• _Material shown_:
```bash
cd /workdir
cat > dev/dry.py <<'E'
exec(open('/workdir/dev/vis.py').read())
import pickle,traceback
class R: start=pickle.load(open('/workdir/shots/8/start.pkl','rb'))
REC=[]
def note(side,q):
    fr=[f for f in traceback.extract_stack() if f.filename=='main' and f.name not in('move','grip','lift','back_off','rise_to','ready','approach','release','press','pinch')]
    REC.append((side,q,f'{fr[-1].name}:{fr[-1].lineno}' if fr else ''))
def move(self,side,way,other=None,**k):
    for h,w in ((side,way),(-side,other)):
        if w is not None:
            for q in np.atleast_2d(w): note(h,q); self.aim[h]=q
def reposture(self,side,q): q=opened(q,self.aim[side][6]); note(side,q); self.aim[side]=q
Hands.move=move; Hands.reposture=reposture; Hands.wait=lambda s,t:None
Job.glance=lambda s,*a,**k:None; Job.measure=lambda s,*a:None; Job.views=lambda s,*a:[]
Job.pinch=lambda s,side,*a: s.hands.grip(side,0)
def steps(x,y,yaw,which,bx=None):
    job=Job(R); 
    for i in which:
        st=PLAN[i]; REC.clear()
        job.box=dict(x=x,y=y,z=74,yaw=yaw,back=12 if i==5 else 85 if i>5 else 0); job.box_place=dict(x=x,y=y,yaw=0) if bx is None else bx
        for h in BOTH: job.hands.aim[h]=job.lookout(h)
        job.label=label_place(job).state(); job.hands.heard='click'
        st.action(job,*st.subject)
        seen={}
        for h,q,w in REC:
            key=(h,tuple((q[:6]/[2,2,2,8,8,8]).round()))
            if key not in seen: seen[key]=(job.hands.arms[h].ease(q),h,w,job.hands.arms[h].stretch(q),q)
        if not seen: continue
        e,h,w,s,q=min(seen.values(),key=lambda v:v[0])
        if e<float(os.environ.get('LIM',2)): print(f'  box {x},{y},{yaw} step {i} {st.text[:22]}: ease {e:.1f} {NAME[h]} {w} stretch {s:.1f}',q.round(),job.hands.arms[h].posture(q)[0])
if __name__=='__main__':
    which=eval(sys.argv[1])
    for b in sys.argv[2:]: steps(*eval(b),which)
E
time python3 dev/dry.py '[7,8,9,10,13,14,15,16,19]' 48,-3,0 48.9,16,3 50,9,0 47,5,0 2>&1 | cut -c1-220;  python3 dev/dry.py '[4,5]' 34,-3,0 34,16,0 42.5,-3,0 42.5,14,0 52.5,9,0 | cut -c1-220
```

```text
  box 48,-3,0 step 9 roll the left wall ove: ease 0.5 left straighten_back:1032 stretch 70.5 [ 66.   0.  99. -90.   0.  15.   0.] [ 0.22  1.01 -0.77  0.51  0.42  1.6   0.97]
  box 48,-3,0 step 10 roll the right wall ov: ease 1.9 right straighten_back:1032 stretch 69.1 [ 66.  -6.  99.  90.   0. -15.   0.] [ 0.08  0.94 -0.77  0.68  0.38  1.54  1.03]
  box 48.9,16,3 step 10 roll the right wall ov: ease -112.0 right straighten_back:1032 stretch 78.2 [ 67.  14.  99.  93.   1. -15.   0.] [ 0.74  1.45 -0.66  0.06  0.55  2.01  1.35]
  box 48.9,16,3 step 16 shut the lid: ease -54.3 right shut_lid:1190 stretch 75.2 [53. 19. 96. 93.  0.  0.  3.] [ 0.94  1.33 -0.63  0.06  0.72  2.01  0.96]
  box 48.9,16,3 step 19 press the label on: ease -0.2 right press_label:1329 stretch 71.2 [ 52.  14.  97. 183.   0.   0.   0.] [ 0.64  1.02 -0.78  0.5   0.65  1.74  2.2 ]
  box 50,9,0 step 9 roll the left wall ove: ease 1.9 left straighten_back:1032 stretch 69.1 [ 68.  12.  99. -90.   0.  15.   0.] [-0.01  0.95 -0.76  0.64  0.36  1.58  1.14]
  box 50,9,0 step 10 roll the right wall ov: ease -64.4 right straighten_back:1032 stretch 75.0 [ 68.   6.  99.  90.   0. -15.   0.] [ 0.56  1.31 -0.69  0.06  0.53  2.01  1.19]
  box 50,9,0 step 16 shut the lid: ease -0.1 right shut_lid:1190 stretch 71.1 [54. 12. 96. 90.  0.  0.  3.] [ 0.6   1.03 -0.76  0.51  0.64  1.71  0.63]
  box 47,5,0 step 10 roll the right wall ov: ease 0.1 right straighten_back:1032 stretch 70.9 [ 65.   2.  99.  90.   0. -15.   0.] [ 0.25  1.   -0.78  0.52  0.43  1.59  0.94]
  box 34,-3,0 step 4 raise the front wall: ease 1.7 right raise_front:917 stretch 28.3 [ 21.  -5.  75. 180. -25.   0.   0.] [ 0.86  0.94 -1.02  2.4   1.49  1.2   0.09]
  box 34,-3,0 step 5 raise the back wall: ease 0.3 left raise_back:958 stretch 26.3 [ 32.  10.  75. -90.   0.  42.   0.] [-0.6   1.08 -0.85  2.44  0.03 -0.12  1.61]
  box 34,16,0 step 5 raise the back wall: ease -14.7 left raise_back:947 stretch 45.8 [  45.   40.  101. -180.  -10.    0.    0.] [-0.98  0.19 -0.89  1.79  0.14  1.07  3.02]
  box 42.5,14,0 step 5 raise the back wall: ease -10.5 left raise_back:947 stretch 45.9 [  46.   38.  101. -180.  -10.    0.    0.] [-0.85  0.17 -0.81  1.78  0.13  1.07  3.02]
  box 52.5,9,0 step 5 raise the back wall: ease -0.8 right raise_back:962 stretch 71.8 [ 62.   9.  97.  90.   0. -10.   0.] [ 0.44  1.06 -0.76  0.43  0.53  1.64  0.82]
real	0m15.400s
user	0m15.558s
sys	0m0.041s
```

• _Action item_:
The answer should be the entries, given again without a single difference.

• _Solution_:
```bash
cd /workdir
cat > dev/dry.py <<'E'
exec(open('/workdir/dev/vis.py').read())
import pickle,traceback
class R: start=pickle.load(open('/workdir/shots/8/start.pkl','rb'))
REC=[]
def note(side,q):
    fr=[f for f in traceback.extract_stack() if f.filename=='main' and f.name not in('move','grip','lift','back_off','rise_to','ready','approach','release','press','pinch')]
    REC.append((side,q,f'{fr[-1].name}:{fr[-1].lineno}' if fr else ''))
def move(self,side,way,other=None,**k):
    for h,w in ((side,way),(-side,other)):
        if w is not None:
            for q in np.atleast_2d(w): note(h,q); self.aim[h]=q
def reposture(self,side,q): q=opened(q,self.aim[side][6]); note(side,q); self.aim[side]=q
Hands.move=move; Hands.reposture=reposture; Hands.wait=lambda s,t:None
Job.glance=lambda s,*a,**k:None; Job.measure=lambda s,*a:None; Job.views=lambda s,*a:[]
Job.pinch=lambda s,side,*a: s.hands.grip(side,0)
def steps(x,y,yaw,which,bx=None):
    job=Job(R); 
    for i in which:
        st=PLAN[i]; REC.clear()
        job.box=dict(x=x,y=y,z=74,yaw=yaw,back=12 if i==5 else 85 if i>5 else 0); job.box_place=dict(x=x,y=y,yaw=0) if bx is None else bx
        for h in BOTH: job.hands.aim[h]=job.lookout(h)
        job.label=label_place(job).state(); job.hands.heard='click'
        st.action(job,*st.subject)
        seen={}
        for h,q,w in REC:
            key=(h,tuple((q[:6]/[2,2,2,8,8,8]).round()))
            if key not in seen: seen[key]=(job.hands.arms[h].ease(q),h,w,job.hands.arms[h].stretch(q),q)
        if not seen: continue
        e,h,w,s,q=min(seen.values(),key=lambda v:v[0])
        if e<float(os.environ.get('LIM',2)): print(f'  box {x},{y},{yaw} step {i} {st.text[:22]}: ease {e:.1f} {NAME[h]} {w} stretch {s:.1f}',q.round(),job.hands.arms[h].posture(q)[0])
if __name__=='__main__':
    which=eval(sys.argv[1])
    for b in sys.argv[2:]: steps(*eval(b),which)
E
time python3 dev/dry.py '[7,8,9,10,13,14,15,16,19]' 48,-3,0 48.9,16,3 50,9,0 47,5,0 2>&1 | cut -c1-220;  python3 dev/dry.py '[4,5]' 34,-3,0 34,16,0 42.5,-3,0 42.5,14,0 52.5,9,0 | cut -c1-220
```

```text
  box 48,-3,0 step 9 roll the left wall ove: ease 0.5 left straighten_back:1032 stretch 70.5 [ 66.   0.  99. -90.   0.  15.   0.] [ 0.22  1.01 -0.77  0.51  0.42  1.6   0.97]
  box 48,-3,0 step 10 roll the right wall ov: ease 1.9 right straighten_back:1032 stretch 69.1 [ 66.  -6.  99.  90.   0. -15.   0.] [ 0.08  0.94 -0.77  0.68  0.38  1.54  1.03]
  box 48.9,16,3 step 10 roll the right wall ov: ease -112.0 right straighten_back:1032 stretch 78.2 [ 67.  14.  99.  93.   1. -15.   0.] [ 0.74  1.45 -0.66  0.06  0.55  2.01  1.35]
  box 48.9,16,3 step 16 shut the lid: ease -54.3 right shut_lid:1190 stretch 75.2 [53. 19. 96. 93.  0.  0.  3.] [ 0.94  1.33 -0.63  0.06  0.72  2.01  0.96]
  box 48.9,16,3 step 19 press the label on: ease -0.2 right press_label:1329 stretch 71.2 [ 52.  14.  97. 183.   0.   0.   0.] [ 0.64  1.02 -0.78  0.5   0.65  1.74  2.2 ]
  box 50,9,0 step 9 roll the left wall ove: ease 1.9 left straighten_back:1032 stretch 69.1 [ 68.  12.  99. -90.   0.  15.   0.] [-0.01  0.95 -0.76  0.64  0.36  1.58  1.14]
  box 50,9,0 step 10 roll the right wall ov: ease -64.4 right straighten_back:1032 stretch 75.0 [ 68.   6.  99.  90.   0. -15.   0.] [ 0.56  1.31 -0.69  0.06  0.53  2.01  1.19]
  box 50,9,0 step 16 shut the lid: ease -0.1 right shut_lid:1190 stretch 71.1 [54. 12. 96. 90.  0.  0.  3.] [ 0.6   1.03 -0.76  0.51  0.64  1.71  0.63]
  box 47,5,0 step 10 roll the right wall ov: ease 0.1 right straighten_back:1032 stretch 70.9 [ 65.   2.  99.  90.   0. -15.   0.] [ 0.25  1.   -0.78  0.52  0.43  1.59  0.94]
  box 34,-3,0 step 4 raise the front wall: ease 1.7 right raise_front:917 stretch 28.3 [ 21.  -5.  75. 180. -25.   0.   0.] [ 0.86  0.94 -1.02  2.4   1.49  1.2   0.09]
  box 34,-3,0 step 5 raise the back wall: ease 0.3 left raise_back:958 stretch 26.3 [ 32.  10.  75. -90.   0.  42.   0.] [-0.6   1.08 -0.85  2.44  0.03 -0.12  1.61]
  box 34,16,0 step 5 raise the back wall: ease -14.7 left raise_back:947 stretch 45.8 [  45.   40.  101. -180.  -10.    0.    0.] [-0.98  0.19 -0.89  1.79  0.14  1.07  3.02]
  box 42.5,14,0 step 5 raise the back wall: ease -10.5 left raise_back:947 stretch 45.9 [  46.   38.  101. -180.  -10.    0.    0.] [-0.85  0.17 -0.81  1.78  0.13  1.07  3.02]
  box 52.5,9,0 step 5 raise the back wall: ease -0.8 right raise_back:962 stretch 71.8 [ 62.   9.  97.  90.   0. -10.   0.] [ 0.44  1.06 -0.76  0.43  0.53  1.64  0.82]
real	0m15.400s
user	0m15.558s
sys	0m0.041s
```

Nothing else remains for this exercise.